Twenty Minutes of Silence is a sublimely rare thing: a feat of experimentation that defies comparison. Hélène Bessette’s phrasings (translated by the brilliant Kate Briggs) pulse with a bass drum and freewheeling speed, as she upends the sentence so that we can reconsider our relationship to language and the stories we tell with it. Thrilling.’
— Makenna Goodman, author of Helen of Nowhere

‘Discovering Hélène Bessette through Kate Briggs’ incredible translations has felt like having a light switched on. I can feel so many of us excitedly learning and re-exploring the potential of the novel, which as a form, multiplies in Twenty Minutes of Silence. The brilliant modernist and anti-commercial styles that run through it feel perfect for us now and I am grateful we get to write and think in the extraordinary milieu of Bessette and Briggs.’
— Holly Pester, author of The Lodgers

‘First published in 1955, the stimulating second novel by Bessette to be translated into English centers on a murder, though it’s no simple whodunit…. This slippery and satisfying novel probes the unresolvable mysteries of life.’
— Publishers Weekly

Praise for Lili is Crying

Lili is Crying is stunning: a choral fever-dream of a book cycling through passion and despair, loyalty and betrayal. Bessette’s cadence and lyrical concision are bewitching and necessarily airless, much like the mother-daughter relationship they chronicle. It’s also a vivid and unforgettable portrait of place – a sun-drenched landscape with world war at its fringes, and the slow fade of one era into another. Kate Briggs’s translation is a powerful channelling of Bessette’s voice: distinct, unapologetic and eerily present.’
— Daisy Lafarge, author of Lovebug

‘I’m grateful to Kate Briggs for her translation of Lili is Crying – a tragic, comic, invigorating book with an eccentric staccato style that blurs speech and thought.’
— Kathryn Scanlan, author of Kick the Latch 

‘A manic, brilliant maze of a book.
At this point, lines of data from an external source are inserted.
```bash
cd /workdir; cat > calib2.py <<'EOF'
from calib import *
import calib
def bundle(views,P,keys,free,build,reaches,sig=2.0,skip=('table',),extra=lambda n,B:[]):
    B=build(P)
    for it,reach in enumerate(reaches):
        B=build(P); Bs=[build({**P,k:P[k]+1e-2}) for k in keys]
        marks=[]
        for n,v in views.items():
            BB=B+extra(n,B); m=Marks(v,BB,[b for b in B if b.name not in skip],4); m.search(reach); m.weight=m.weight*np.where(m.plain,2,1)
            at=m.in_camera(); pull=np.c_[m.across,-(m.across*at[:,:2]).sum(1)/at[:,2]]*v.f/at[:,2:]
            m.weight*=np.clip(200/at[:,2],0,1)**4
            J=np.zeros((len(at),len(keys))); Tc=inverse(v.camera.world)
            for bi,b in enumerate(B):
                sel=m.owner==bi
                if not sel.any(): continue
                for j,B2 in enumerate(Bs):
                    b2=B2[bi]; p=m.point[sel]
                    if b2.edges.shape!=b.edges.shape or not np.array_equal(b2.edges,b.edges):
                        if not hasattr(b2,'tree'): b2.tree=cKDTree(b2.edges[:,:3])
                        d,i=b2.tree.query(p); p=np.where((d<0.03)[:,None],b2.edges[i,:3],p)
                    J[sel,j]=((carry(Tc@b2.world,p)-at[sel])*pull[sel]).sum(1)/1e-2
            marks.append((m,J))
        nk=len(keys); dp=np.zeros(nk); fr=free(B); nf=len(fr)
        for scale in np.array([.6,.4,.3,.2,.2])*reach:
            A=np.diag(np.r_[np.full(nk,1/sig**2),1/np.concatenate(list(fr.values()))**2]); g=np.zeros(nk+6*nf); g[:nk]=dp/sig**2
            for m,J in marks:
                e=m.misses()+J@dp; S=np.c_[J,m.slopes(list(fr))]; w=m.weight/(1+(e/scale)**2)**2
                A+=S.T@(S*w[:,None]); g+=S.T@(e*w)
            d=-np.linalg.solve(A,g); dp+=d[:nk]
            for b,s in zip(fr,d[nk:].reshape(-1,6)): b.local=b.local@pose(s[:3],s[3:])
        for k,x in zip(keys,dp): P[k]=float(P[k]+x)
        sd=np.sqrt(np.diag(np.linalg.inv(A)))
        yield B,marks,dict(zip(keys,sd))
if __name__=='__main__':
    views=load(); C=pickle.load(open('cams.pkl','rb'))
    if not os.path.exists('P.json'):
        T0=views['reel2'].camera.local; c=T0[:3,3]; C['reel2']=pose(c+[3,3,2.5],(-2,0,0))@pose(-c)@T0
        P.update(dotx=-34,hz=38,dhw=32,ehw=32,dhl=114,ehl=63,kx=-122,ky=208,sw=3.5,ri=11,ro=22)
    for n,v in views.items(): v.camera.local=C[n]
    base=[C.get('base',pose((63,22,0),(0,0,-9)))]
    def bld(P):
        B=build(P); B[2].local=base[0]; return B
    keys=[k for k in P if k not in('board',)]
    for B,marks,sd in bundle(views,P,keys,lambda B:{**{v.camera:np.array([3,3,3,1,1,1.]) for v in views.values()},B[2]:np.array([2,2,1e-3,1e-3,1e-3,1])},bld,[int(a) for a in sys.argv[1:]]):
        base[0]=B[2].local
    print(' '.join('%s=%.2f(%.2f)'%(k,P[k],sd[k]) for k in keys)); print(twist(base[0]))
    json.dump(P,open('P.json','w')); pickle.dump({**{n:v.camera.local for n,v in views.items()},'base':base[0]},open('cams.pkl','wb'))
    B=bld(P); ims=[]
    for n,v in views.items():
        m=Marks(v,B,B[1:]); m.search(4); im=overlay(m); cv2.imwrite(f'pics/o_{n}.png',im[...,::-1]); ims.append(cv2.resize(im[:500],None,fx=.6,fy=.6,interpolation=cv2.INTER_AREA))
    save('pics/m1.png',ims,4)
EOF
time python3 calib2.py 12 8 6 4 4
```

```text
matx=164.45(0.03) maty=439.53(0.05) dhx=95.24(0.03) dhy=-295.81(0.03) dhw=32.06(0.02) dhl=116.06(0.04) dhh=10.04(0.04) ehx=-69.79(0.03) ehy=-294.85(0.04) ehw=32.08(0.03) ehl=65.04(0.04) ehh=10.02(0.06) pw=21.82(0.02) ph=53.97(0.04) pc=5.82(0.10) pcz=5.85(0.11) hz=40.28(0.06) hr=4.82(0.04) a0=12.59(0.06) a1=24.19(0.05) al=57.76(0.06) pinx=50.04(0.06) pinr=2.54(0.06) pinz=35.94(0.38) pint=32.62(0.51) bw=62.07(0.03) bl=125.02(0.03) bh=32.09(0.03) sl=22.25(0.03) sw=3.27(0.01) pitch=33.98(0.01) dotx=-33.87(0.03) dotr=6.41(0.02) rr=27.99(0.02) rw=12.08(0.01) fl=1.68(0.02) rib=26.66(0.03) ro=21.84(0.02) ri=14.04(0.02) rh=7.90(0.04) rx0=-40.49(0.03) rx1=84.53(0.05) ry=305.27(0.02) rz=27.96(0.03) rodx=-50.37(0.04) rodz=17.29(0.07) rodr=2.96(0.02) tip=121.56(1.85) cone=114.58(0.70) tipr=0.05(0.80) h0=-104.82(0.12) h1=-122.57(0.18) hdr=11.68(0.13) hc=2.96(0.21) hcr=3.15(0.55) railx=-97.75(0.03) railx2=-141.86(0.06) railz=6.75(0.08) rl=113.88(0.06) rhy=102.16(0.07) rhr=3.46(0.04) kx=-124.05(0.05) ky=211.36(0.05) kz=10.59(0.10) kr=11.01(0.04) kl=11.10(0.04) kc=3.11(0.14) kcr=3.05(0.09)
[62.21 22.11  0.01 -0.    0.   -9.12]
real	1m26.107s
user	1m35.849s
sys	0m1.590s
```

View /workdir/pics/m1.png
Circular, cinematic, comic.’
— Sinéad Gleeson, author of Hagstone 

‘This book is brilliant and bizarre, a Grey Gardens-esque tragicomedy, as if written by a sinister cousin of Stevie Smith.’
— Camilla Grudova, author of The Coiled Serpent 

Lili is Crying is not straightforwardly tragic – as the title may initially trick us into believing – but darkly funny, marvellously strange, insistently performative and, somehow, truer than true.’
— Saba Sams, author of Gunk 

Hélène Bessette (1918–2000) published thirteen novels with Gallimard between 1953 and 1973, won the Cazes prize in 1954 and was twice in the running for the Goncourt prize and the Médicis prize.
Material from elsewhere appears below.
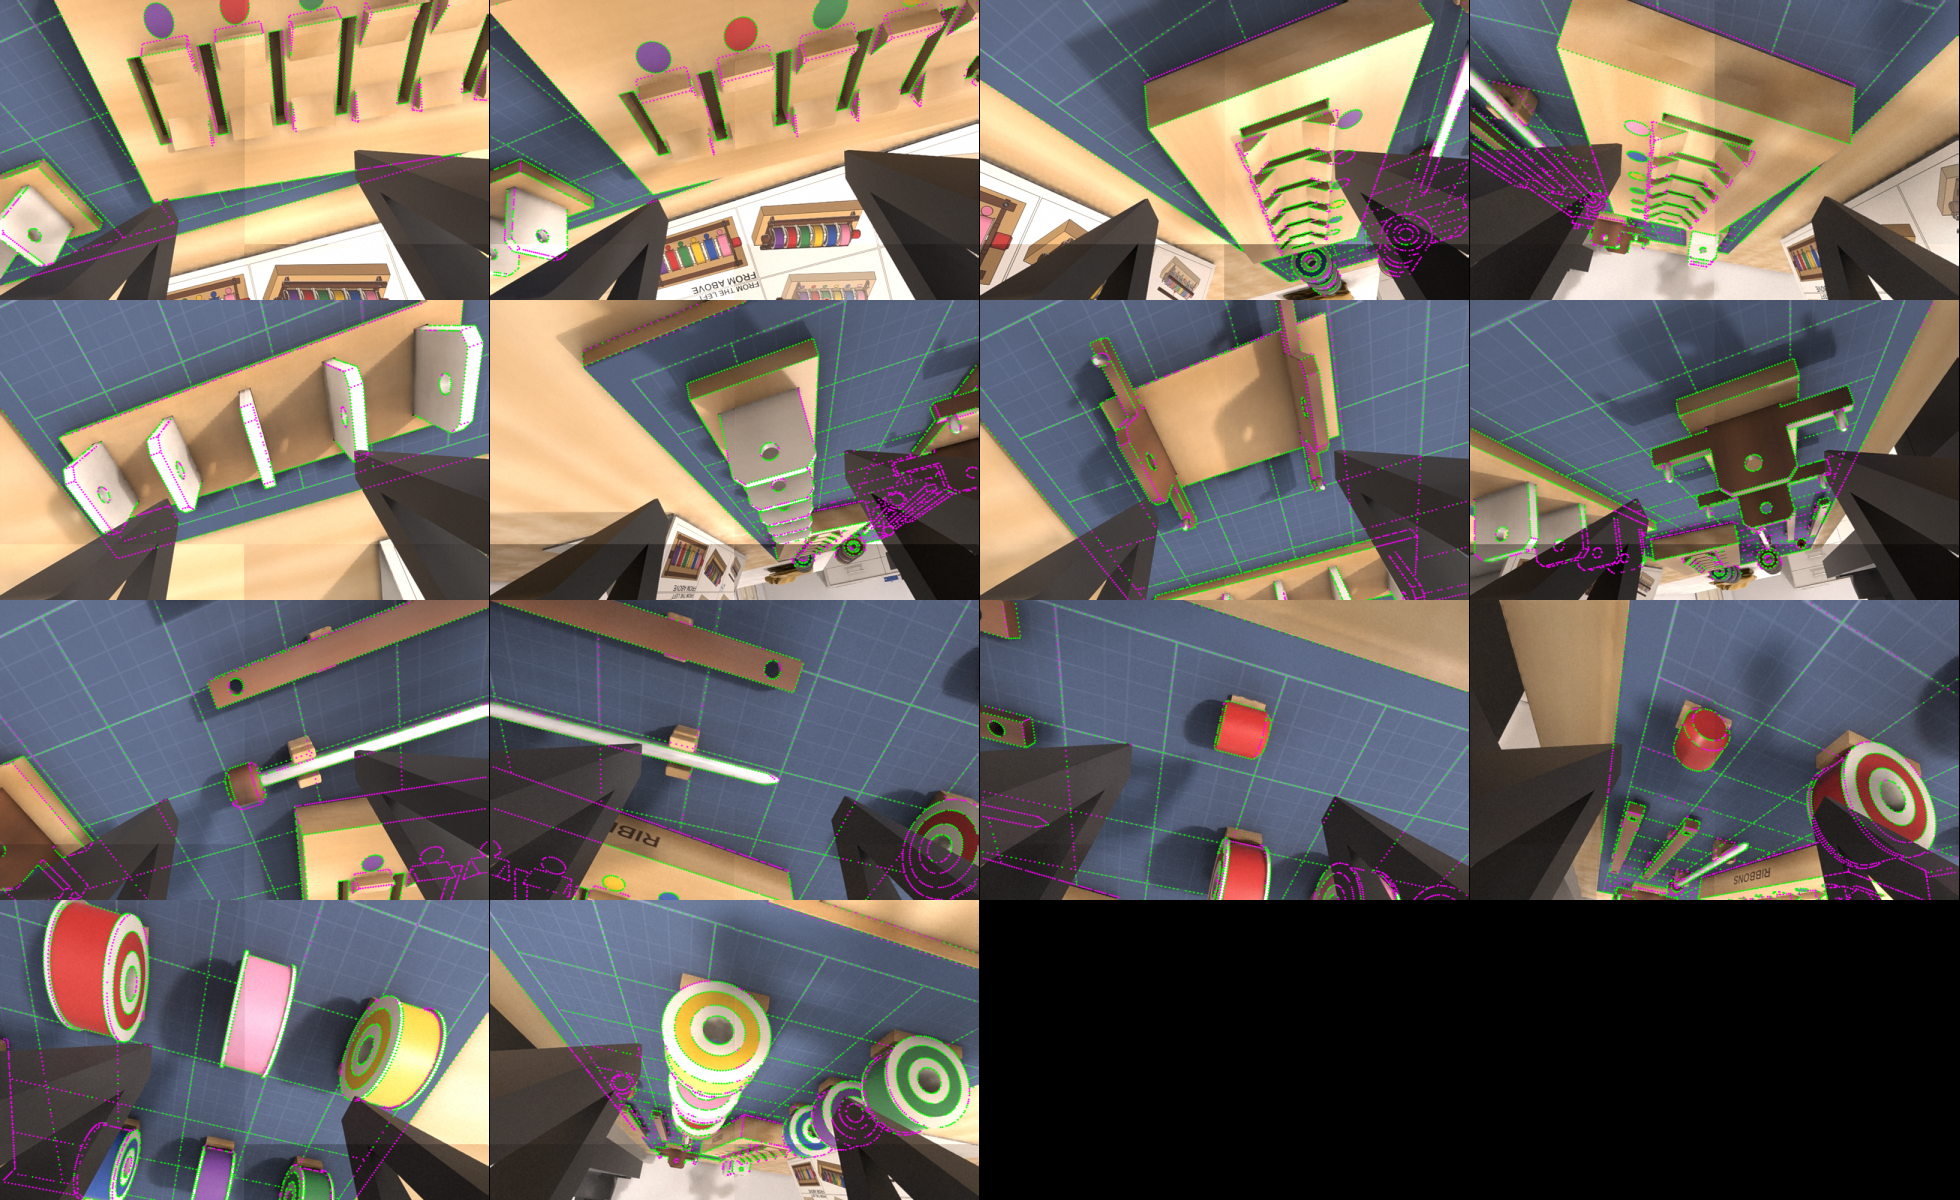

Kate Briggs grew up in Somerset, UK, and lives and works in Rotterdam, NL, where she founded and co-runs the writing and publishing project ‘Short Pieces That Move’. She is the translator of two volumes of Roland Barthes’s lecture and seminar notes at the Collège de France: The Preparation of the Novel and How to Live Together, both published by Columbia University Press. This Little Art, her genre-bending essay on the art of translation, was published by Fitzcarraldo Editions in 2017. In 2021, she was awarded a Windham-Campbell Prize. Her debut novel, The Long Form, was published by Fitzcarraldo Editions in 2023 and shortlisted for the Goldsmiths Prize the same year.